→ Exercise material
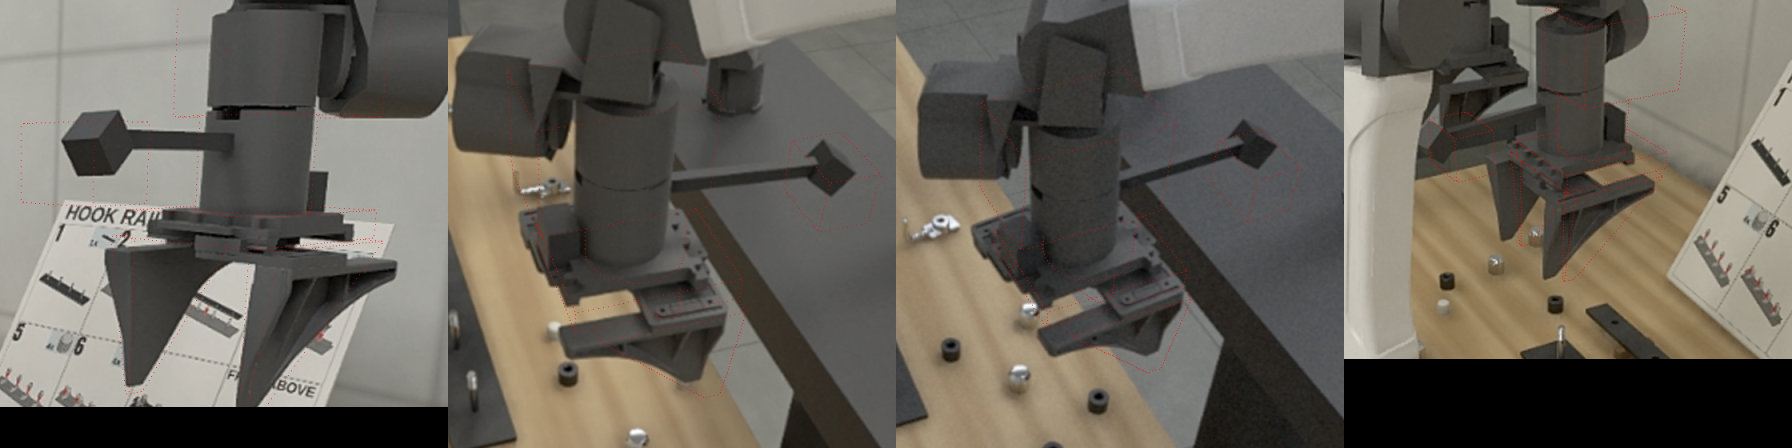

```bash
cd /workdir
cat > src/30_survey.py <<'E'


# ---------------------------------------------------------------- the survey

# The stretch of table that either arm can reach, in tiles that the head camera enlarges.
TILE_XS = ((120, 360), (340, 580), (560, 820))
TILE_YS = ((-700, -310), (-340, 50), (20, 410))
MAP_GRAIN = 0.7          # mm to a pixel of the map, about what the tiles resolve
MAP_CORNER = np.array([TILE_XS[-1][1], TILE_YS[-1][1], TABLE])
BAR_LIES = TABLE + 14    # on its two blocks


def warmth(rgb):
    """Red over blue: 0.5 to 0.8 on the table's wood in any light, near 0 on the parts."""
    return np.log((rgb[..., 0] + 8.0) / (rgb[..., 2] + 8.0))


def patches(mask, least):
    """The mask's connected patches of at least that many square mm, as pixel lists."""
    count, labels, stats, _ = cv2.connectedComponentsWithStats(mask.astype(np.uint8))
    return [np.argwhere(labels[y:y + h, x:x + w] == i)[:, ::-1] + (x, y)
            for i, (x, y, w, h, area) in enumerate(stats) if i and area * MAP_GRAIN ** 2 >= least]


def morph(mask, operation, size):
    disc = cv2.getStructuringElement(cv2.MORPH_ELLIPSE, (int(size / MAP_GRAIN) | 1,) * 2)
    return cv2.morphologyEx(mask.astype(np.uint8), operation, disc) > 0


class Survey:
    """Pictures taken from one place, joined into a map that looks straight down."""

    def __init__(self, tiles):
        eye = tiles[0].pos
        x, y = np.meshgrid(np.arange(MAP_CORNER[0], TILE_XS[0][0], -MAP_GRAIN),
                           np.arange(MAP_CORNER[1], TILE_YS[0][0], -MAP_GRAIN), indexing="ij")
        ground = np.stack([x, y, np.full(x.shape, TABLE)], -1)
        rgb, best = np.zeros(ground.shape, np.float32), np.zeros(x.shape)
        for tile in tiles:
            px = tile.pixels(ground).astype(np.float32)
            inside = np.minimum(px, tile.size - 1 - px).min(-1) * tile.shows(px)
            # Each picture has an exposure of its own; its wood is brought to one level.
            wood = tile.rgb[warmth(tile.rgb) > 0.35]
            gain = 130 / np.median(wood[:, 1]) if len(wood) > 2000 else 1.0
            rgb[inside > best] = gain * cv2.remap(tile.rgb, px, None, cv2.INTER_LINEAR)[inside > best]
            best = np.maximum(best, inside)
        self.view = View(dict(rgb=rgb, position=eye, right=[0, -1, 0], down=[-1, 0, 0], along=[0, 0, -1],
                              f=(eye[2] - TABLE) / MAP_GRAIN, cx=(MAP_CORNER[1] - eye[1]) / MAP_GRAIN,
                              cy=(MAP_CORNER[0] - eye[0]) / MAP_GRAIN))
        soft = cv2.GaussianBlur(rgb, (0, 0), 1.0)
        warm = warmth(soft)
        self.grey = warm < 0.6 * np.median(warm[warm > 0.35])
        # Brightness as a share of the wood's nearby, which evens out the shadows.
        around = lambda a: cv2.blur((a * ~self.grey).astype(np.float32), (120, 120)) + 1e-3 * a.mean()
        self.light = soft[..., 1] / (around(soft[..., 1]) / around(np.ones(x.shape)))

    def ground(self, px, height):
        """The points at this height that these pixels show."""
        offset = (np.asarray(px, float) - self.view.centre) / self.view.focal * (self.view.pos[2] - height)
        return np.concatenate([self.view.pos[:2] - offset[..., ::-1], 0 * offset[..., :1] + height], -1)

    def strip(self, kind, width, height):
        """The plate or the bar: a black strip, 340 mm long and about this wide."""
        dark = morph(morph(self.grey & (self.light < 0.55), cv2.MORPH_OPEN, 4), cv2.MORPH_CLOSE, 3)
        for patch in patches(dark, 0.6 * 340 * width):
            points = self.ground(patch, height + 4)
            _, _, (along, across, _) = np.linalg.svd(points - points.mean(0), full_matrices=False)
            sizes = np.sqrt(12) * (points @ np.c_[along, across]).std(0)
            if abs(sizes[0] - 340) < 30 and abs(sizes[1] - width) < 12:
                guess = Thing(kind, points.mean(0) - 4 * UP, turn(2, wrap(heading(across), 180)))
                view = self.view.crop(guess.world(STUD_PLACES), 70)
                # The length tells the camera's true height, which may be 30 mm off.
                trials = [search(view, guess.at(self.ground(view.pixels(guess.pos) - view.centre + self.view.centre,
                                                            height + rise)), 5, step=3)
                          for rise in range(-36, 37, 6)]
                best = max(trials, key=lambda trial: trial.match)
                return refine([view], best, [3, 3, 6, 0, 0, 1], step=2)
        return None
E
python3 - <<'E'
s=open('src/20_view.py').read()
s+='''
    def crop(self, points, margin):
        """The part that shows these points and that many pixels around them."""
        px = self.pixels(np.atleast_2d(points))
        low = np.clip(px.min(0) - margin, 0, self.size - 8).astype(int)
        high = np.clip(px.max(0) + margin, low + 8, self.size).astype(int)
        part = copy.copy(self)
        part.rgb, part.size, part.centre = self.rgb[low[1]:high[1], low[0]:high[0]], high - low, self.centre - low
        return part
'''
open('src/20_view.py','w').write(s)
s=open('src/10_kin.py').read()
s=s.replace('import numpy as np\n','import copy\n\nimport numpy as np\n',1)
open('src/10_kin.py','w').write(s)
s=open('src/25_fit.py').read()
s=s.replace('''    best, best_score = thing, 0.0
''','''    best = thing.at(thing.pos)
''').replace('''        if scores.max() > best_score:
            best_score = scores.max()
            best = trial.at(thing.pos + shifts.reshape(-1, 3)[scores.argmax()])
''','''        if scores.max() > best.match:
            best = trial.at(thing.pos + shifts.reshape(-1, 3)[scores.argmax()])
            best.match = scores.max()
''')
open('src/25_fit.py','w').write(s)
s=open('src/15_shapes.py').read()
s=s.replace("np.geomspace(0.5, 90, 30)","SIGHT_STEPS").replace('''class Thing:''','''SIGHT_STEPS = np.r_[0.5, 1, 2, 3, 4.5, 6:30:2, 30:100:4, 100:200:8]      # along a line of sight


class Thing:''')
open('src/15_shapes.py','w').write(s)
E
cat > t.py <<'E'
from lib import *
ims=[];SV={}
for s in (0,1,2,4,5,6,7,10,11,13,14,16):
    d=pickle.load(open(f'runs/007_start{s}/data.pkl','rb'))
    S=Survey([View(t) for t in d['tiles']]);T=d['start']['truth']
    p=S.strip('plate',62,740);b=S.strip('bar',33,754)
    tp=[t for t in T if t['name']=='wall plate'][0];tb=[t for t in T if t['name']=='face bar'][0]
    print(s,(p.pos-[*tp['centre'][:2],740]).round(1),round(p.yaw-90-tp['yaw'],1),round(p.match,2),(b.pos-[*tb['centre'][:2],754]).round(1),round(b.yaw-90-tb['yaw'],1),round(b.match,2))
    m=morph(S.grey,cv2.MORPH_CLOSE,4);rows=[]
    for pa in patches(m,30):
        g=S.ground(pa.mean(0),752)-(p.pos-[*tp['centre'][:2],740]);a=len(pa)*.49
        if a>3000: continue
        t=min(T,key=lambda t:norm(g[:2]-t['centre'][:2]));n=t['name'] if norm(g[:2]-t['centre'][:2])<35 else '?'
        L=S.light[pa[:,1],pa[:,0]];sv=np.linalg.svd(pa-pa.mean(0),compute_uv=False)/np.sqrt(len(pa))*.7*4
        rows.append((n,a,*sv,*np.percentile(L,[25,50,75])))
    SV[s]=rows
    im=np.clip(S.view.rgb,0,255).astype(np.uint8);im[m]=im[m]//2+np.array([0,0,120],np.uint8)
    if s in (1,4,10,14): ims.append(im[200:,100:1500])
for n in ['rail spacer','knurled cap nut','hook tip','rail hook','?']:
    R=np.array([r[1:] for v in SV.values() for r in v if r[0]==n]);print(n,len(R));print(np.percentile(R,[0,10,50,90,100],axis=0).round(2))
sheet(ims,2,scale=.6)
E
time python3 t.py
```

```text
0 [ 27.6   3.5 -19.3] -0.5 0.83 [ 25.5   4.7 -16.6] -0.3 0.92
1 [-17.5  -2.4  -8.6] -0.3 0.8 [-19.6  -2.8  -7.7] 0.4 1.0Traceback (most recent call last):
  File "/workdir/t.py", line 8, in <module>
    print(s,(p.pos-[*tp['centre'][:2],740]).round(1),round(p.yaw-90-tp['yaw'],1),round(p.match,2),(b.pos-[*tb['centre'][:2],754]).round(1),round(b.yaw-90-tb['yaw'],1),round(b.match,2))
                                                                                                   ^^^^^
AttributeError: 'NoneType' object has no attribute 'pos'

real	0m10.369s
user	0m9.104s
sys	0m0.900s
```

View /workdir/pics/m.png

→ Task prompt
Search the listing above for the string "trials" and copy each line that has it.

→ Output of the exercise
                trials = [search(view, guess.at(self.ground(view.pixels(guess.pos) - view.centre + self.view.centre,
                best = max(trials, key=lambda trial: trial.match)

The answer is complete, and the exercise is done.